Frente a los piratas estaban dos formidables enemigos. No demostraban intención de atacar a los hombres, porque se dirigían con rapidez uno contra otro como si quisieran medir sus fuerzas. Uno era una espléndida pantera de la Sonda; el otro, un orangután temible por sus fuerzas prodigiosas y su ferocidad.
La pantera, seguramente hambrienta, se quedó en una rama que caía sobre el riachuelo formando una especie de puente. Era una fiera bellísima, de un metro y medio de largo.
Su adversario, muy feo, mediría un metro cuarenta de estatura y unos brazos que no bajaban de dos metros y medio. Su cara larga y arrugada tenía aspecto feroz, especialmente sus ojillos.

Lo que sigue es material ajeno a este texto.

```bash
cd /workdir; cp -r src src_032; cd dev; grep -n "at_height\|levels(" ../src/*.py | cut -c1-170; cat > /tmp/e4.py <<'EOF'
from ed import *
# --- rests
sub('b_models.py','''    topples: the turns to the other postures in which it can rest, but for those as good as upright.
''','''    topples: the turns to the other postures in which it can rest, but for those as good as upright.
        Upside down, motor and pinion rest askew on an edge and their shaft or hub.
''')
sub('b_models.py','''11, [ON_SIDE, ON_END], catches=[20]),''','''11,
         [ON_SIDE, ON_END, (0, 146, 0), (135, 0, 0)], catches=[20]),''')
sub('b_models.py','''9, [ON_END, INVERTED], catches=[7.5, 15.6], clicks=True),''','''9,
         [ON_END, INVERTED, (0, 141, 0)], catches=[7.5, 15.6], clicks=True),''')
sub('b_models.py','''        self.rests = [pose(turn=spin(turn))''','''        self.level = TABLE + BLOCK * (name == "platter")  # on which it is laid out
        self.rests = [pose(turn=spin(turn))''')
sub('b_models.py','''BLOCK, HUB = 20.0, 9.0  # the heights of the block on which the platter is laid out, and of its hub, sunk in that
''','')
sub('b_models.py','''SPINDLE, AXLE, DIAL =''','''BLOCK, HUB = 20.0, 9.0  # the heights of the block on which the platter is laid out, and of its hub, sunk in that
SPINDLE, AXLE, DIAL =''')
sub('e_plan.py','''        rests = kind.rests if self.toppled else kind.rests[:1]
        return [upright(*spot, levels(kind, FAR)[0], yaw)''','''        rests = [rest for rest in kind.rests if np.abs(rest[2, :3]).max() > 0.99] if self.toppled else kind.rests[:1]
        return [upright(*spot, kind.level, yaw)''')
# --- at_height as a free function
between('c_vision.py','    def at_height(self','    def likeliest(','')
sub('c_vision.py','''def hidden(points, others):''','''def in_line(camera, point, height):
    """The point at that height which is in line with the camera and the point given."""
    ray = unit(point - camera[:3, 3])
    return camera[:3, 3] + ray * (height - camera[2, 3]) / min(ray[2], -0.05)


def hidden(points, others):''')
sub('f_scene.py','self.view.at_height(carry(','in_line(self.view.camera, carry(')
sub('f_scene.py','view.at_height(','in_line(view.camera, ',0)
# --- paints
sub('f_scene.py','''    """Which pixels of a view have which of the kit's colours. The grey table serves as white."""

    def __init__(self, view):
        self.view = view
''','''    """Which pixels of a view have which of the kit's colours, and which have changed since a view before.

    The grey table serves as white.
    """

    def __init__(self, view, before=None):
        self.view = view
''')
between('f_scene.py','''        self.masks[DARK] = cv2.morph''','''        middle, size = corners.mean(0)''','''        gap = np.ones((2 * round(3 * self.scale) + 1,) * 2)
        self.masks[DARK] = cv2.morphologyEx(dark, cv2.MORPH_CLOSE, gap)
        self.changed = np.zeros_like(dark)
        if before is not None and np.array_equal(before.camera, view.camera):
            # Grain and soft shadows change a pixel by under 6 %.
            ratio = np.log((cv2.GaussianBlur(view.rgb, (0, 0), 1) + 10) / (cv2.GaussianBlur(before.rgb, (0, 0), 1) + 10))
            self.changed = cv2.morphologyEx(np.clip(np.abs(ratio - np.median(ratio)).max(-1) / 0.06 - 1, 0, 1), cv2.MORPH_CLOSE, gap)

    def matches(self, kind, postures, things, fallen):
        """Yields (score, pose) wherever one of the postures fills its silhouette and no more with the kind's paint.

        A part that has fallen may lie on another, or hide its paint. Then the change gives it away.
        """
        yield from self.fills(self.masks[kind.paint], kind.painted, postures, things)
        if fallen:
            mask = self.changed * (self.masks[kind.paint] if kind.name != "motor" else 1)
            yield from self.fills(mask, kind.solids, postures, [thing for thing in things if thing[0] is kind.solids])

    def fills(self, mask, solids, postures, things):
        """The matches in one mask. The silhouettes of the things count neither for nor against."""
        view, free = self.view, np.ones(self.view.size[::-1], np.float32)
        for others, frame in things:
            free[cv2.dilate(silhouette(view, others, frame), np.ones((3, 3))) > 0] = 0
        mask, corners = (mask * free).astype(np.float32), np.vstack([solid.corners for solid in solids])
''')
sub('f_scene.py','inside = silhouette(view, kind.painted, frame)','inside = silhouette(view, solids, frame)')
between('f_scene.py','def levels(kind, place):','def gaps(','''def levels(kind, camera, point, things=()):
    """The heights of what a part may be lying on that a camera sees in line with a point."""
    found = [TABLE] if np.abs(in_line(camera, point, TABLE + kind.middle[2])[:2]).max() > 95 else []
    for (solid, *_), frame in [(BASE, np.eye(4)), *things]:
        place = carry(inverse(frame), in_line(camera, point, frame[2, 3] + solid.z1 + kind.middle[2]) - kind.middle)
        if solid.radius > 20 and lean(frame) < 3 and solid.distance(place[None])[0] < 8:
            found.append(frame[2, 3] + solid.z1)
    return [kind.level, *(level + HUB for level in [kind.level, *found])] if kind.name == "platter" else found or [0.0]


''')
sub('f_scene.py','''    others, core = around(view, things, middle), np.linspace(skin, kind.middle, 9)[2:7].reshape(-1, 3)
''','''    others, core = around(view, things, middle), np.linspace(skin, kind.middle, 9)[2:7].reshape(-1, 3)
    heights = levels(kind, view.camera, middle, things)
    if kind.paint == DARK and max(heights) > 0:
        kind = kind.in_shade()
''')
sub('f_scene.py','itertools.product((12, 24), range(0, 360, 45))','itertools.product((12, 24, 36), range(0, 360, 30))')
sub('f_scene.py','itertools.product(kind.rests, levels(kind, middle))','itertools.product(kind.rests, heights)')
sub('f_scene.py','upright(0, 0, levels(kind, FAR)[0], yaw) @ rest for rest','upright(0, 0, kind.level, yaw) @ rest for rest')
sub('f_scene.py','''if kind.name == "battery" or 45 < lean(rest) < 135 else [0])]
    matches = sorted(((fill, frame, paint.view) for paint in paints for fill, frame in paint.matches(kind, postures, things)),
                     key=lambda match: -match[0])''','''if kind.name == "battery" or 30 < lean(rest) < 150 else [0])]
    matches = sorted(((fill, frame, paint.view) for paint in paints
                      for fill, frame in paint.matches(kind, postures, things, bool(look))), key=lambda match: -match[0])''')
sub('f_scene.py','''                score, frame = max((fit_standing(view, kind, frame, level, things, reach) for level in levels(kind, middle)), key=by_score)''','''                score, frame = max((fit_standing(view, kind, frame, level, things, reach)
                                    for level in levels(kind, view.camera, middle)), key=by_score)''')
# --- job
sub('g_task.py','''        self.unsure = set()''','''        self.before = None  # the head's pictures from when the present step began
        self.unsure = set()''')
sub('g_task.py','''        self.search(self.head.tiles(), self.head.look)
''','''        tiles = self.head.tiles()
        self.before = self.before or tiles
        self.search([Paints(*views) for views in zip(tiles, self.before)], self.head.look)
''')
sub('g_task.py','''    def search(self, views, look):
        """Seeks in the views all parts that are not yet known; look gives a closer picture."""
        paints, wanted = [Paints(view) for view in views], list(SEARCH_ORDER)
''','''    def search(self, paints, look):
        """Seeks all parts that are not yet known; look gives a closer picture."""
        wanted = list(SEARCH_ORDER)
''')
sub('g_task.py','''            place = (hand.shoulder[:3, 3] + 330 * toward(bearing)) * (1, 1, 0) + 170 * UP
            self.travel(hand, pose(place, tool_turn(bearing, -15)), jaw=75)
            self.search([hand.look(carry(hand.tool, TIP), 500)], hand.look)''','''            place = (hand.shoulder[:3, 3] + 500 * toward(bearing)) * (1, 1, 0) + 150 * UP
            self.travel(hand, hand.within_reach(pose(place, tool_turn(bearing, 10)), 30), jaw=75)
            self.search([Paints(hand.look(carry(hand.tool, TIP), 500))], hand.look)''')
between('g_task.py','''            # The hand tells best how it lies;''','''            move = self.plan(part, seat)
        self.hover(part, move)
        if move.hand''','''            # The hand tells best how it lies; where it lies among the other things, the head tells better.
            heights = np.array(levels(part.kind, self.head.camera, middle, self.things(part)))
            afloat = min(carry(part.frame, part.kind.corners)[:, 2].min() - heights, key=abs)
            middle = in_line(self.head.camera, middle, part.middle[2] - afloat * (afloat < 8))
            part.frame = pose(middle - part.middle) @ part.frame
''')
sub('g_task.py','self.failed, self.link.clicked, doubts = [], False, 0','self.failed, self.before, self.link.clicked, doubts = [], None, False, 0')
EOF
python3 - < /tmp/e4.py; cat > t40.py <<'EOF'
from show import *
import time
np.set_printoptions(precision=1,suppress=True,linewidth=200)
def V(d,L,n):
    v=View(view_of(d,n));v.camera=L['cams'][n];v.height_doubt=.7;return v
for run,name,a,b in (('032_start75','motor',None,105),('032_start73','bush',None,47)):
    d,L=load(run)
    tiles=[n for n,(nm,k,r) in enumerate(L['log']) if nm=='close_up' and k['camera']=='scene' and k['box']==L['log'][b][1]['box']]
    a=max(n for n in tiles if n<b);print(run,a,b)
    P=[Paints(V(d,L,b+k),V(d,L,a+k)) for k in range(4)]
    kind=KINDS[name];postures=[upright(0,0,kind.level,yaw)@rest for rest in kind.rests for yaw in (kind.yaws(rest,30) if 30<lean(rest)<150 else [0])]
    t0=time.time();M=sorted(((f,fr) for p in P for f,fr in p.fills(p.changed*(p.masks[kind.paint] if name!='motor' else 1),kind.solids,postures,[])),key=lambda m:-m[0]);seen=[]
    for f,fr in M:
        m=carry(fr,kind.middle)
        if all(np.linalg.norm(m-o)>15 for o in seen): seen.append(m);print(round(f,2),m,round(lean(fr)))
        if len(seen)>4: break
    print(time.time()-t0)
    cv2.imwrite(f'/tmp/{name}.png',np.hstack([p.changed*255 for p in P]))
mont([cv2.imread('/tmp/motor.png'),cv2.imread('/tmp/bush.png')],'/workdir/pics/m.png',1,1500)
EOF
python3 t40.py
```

Estos monos no gustan de la compañía; generalmente evitan encontrarse con los hombres y con los otros animales, pero si se los irrita o se les amenaza son terribles y casi siempre triunfan a causa de su gran fuerza.
—Creo que asistiremos a una lucha a muerte —dijo Yáñez.
—Por ahora no quieren nada con nosotros —contestó Sandokán—. Pero después tendremos que hacer frente al vencedor.
—Es probable que para entonces esté en malas condiciones como para poder impedirnos el paso.
—¡Mira, la pantera se impacienta!
—Y el mono ya no aguanta las ganas de romperle las costillas.
—Carga tu fusil, Sandokán, nunca se sabe lo que puede suceder.
Un rugido espantoso siguió a sus palabras. El orangután había llegado al colmo de la rabia. Al ver que la pantera no se decidía a abandonar la rama, se adelantó amenazador, golpeándose el pecho que resonaba como un tambor.
Al verlo acercarse, la pantera se recogió como preparándose para dar un salto, pero no parecía tener mucha prisa.